I used to love some of those old simulators :thumbsup: I never played any chopper ones, but I was a big fan of an old Microprose title, F15 Strike Eagle, and another one called F16 Fighting Falcon (don't recall the publisher).

Some of the later flight sims kind of got TOO realistic. Some years later I tried to get into Jane's F15, but I didn't enjoy it as much as the old Microprose one. There was a bit too much of a learning curve and it took away from the fun, I thought. Every single knob, button and switch in the fully-authentic cockpit worked and mastering full sim mode would just about qualify you to fly the real thing, and it seemed almost as stressful. Especially trying to land the darned thing, which I never did manage to pull off with any kind of aplomb. I'd always overshoot, undershoot, run off the runway, or just plain crash.

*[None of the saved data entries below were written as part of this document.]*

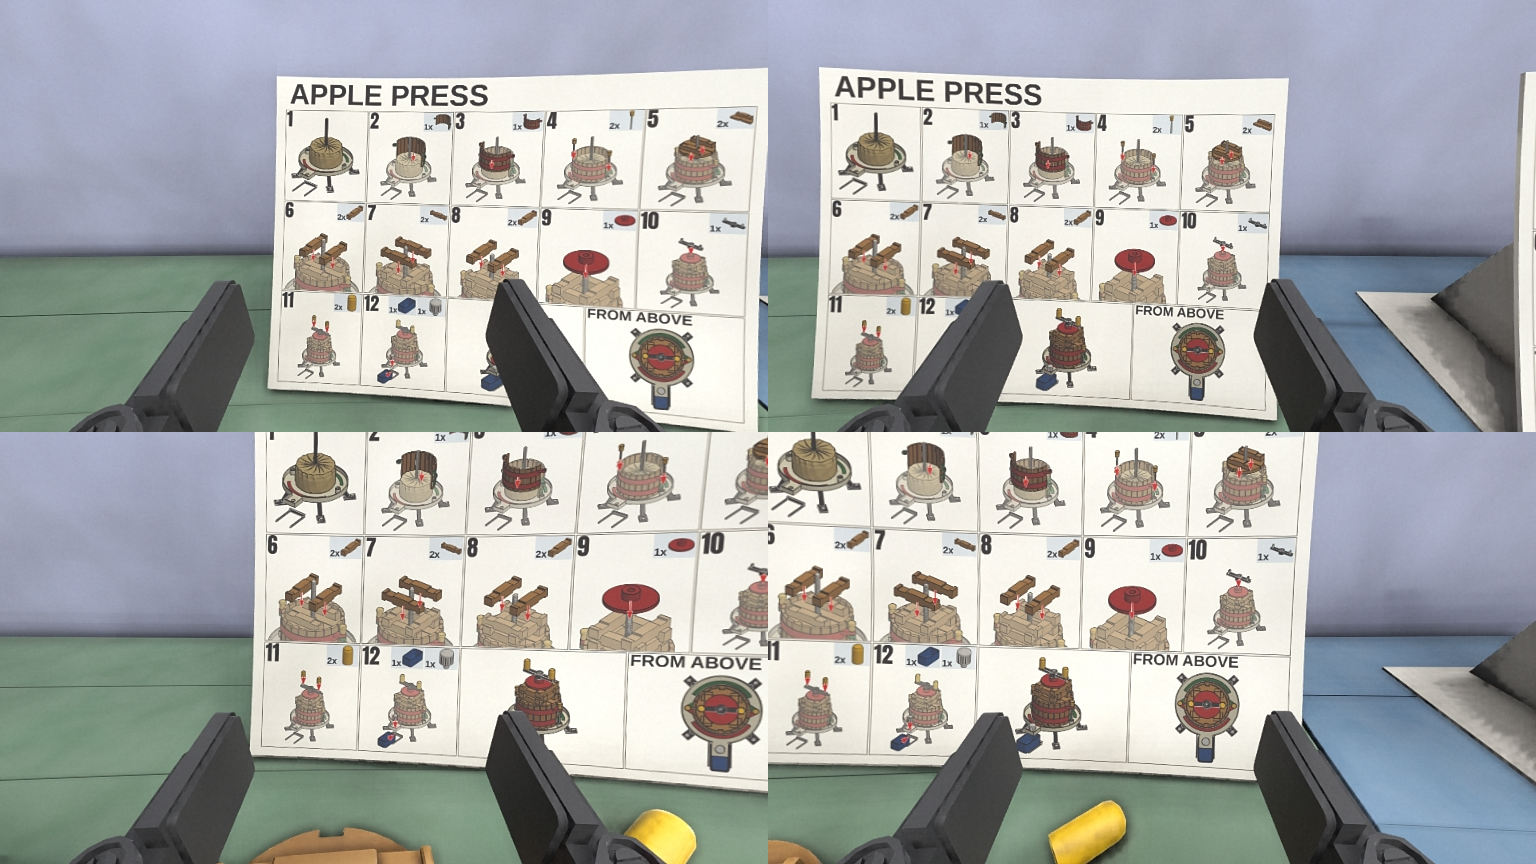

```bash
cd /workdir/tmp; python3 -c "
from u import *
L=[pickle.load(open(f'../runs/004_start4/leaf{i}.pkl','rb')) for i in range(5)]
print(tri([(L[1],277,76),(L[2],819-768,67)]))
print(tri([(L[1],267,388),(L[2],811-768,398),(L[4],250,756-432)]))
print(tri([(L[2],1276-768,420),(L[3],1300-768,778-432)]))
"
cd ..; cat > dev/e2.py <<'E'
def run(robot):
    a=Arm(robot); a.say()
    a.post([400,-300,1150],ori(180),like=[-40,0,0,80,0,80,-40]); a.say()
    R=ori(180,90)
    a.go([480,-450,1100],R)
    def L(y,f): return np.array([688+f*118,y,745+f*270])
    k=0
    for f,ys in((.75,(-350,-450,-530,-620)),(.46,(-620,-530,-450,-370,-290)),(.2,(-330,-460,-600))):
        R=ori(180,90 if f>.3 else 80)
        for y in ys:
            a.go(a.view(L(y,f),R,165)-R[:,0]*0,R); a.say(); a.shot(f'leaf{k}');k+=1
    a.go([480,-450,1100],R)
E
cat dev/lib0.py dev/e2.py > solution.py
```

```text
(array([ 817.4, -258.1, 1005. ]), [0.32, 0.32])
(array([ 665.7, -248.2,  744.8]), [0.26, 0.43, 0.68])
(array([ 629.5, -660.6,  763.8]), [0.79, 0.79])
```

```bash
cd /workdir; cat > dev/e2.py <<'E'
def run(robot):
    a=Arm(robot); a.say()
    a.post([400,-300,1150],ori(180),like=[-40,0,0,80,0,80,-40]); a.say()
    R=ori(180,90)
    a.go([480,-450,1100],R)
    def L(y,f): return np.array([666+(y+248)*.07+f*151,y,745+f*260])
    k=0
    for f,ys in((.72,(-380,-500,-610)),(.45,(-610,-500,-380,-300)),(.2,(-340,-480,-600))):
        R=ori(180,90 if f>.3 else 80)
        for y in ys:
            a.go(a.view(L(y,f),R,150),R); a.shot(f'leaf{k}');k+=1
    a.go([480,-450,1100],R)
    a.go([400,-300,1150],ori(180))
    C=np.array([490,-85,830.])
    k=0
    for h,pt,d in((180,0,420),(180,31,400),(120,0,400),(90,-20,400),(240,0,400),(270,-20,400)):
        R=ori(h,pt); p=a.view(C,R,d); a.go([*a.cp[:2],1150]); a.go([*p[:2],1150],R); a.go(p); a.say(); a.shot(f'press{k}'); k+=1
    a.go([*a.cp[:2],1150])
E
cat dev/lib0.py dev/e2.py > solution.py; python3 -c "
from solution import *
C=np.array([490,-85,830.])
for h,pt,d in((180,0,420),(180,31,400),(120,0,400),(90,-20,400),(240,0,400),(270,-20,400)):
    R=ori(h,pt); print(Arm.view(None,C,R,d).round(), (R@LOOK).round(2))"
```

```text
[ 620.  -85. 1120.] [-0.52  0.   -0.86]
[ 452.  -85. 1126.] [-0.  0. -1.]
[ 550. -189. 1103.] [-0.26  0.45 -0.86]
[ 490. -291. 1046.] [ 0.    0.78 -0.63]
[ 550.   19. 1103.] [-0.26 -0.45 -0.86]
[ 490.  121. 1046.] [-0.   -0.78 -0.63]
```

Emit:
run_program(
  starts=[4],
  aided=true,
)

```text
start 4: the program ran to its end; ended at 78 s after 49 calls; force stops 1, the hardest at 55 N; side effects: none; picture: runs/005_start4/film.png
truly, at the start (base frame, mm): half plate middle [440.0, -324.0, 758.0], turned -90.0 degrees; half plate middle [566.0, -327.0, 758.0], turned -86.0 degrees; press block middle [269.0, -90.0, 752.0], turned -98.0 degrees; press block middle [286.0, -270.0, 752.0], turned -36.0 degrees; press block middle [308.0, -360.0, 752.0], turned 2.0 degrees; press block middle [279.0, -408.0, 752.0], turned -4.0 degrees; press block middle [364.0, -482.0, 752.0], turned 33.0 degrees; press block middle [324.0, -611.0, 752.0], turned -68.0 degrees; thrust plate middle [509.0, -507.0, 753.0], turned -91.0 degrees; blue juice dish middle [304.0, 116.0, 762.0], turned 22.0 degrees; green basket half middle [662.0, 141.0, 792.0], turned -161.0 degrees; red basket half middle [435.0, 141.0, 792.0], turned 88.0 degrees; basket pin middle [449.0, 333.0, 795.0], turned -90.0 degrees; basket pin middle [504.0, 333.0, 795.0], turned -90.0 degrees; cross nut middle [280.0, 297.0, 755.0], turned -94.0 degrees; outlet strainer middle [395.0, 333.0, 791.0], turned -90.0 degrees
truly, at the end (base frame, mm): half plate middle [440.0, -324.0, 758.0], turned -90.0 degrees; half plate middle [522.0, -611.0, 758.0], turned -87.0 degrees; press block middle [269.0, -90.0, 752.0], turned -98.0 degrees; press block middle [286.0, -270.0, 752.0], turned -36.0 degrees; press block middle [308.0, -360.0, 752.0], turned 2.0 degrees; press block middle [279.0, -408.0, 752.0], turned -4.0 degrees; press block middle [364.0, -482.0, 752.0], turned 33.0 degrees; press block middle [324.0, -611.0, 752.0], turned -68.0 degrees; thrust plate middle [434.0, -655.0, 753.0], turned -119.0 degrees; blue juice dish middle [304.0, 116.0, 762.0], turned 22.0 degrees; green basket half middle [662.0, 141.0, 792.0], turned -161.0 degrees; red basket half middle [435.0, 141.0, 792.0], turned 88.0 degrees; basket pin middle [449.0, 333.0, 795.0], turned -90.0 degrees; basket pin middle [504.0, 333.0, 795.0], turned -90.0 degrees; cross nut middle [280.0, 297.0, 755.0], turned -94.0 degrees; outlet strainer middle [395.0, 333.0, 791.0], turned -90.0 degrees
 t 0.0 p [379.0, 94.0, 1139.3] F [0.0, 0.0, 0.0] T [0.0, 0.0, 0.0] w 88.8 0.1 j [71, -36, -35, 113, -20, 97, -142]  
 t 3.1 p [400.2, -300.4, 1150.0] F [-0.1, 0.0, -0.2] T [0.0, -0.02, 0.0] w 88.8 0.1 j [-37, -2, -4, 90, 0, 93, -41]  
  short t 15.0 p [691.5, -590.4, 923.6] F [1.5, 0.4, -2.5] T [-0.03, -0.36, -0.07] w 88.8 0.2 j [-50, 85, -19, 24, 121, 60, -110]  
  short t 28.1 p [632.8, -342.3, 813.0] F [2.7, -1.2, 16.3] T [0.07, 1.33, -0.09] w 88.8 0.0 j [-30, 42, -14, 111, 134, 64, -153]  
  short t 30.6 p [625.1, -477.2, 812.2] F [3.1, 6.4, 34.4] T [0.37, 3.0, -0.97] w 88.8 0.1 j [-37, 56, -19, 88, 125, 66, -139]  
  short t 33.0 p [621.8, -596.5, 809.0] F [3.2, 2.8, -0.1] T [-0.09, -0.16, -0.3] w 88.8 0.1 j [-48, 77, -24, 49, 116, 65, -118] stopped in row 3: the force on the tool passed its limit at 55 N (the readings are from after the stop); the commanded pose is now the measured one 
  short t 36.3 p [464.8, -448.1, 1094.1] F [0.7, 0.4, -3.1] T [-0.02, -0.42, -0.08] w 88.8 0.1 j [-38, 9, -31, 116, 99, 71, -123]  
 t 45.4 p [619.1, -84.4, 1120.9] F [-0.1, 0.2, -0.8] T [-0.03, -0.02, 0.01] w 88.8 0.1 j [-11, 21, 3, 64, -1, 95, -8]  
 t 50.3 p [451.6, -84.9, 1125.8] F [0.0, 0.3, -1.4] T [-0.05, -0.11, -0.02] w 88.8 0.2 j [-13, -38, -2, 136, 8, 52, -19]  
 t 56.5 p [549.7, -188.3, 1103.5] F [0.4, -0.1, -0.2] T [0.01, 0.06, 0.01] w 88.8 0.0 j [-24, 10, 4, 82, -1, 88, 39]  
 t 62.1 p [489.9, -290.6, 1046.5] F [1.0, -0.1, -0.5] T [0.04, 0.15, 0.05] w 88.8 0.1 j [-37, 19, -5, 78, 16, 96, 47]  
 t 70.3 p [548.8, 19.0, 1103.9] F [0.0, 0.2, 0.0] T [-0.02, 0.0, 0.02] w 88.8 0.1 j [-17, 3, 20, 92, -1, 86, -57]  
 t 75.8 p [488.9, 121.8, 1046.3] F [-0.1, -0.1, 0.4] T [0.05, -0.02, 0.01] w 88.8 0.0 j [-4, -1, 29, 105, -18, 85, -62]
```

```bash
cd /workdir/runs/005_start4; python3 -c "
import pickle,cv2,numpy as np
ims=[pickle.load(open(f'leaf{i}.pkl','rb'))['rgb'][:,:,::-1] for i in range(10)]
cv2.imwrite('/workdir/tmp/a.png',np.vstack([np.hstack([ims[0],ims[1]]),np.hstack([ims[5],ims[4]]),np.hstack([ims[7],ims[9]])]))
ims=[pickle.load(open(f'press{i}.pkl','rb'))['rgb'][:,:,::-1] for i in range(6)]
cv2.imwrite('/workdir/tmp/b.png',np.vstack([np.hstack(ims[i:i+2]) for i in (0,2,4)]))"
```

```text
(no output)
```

I'd still love to see a new version of the old Red Baron or something of that nature. A good, twisty, turny, seat-of-the-pants WW1 dogfighter with no radars, no missiles, and no early-warning systems except for the old Mk. I Eyeball. And no bailing out - you go down with the ship, as they did in those days. I'd even consider getting an old wicker chair and putting a big desk fan in front of my face for immersion value :gnehe:

Art Blade

 :anigrin:

yeah, those times when a proper flight joystick with a separate throttle stick was in fashion. I experienced the same like games going a bit too far down sim lane. I remember I had one that had kind of all 102 keys triple-bound, WAY too much to memorise quickly and the end of that game for me was already at the start. Literally. I couldn't even bloody take off. The reason for that I still remember.. it had two jet engines and they needed to be started up separately and manually. I kept choking them or perhaps blowing out half the gear through them but I never took off. Almost as if they put me in a real jet fighter.. I was at a loss. That's it, then, isn't it. :anigrin:

BinnZ

Indeed, haha :D

I remember this comanche game was quite easy to use. You had to use the function keys for a variety of weapon handling, but appart from that it was steering, throttling and shooting. What made me like it so much was the 'realistic world' you flew through. Incredible to say now, with these MASSIVE pixels that gave the impression of mountains (kind of reminds me of minecraft now, lol) and rivers ;D
"No hay luz"

Art Blade

yes, games and particularly their graphics have evolved massively. Now when we say something looks old, and it's only like a few years old, we should look back a bit more and then at the game again and realise, whoa, that would have blown our minds back then.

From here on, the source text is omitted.